La importancia de mantener la sociedad conyugal

Carmen Domínguez Hidalgo | Sección: Familia, Política, Sociedad

En tiempos en que se discute en el Congreso –una vez más– un proyecto que aspira a reformarla, quisiéramos abogar por una revisión cuidadosa de esa iniciativa. En efecto, por varias razones, su mantención como régimen legal, esto es que rige si los cónyuges no han optado por otro, parece un imperativo para la debida protección de la mujer y, con ello, de la familia.

Primero, es un régimen que protege tanto a la mujer que trabaja dentro del hogar como fuera de él.

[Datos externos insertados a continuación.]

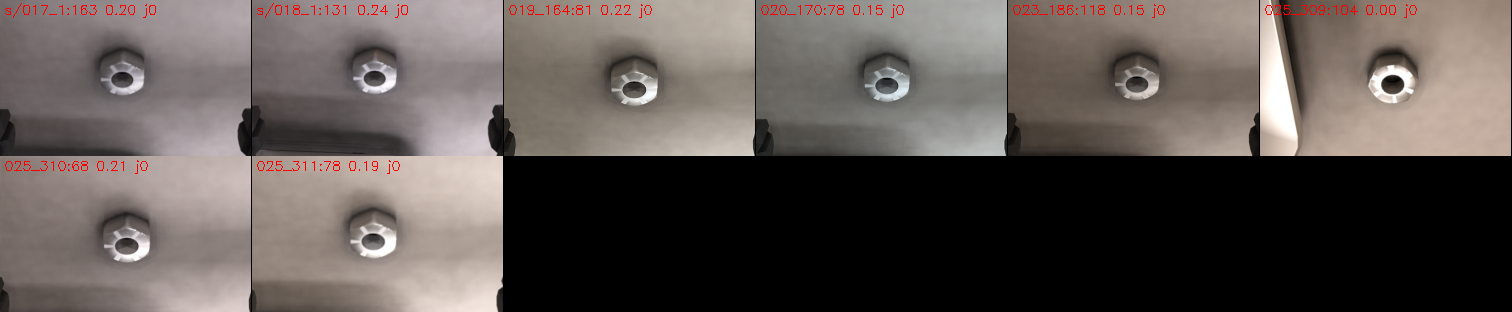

A la que trabaja dentro, pues le permite satisfacer sus necesidades y la de su familia con los ingresos del marido y los bienes que se adquieran durante la vigencia del régimen. A su término –por muerte o divorcio- ella recibe la mitad del patrimonio que haya podido acumularse. Además, mientras existe, si bien es cierto el marido administra los bienes de la mujer, con las reformas que ya se le han hecho, la mujer tiene importantes poderes en esa administración. Esos poderes determinan que en todos los actos esenciales de disposición (ventas, enajenaciones, etc.) o gravamen (hipotecas, fianza, avales, etc.) el marido  requiera la necesaria voluntad de la mujer, de forma que si ella los emplea adecuadamente la intervención del marido se limitará a la actuación formal en el acto, habiéndose tomado la decisión de celebrarlo al menos con asentimiento de la mujer.

Y a la que trabaja fuera del hogar, de modo separado a su marido, la protege mediante el patrimonio reservado regulado en el artículo 150 del Código Civil y que se conforma con los ingresos que obtiene y los bienes que con ellos adquiera. Por esa regla, ella es libre para actuar dentro de su patrimonio (para contratar p.ej.). Al término del régimen, ella tiene una opción que es un beneficio inmejorable: si el marido ha sido un pésimo administrador de los bienes de la sociedad y ella una estupenda administradora de los suyos, entonces puede quedarse sólo con sus bienes reservados y liberarse de las deudas contraídas por él, aunque lo hayan sido en beneficio de la familia. Sólo le basta con renunciar a los gananciales de la sociedad. Si, en cambio, él ha sido un buen administrador ella puede sumar lo suyo a lo acumulado por su marido y  llevarse la mitad del patrimonio total. Se trata además de una regla que por su estupendo régimen probatorio no ha planteado problemas.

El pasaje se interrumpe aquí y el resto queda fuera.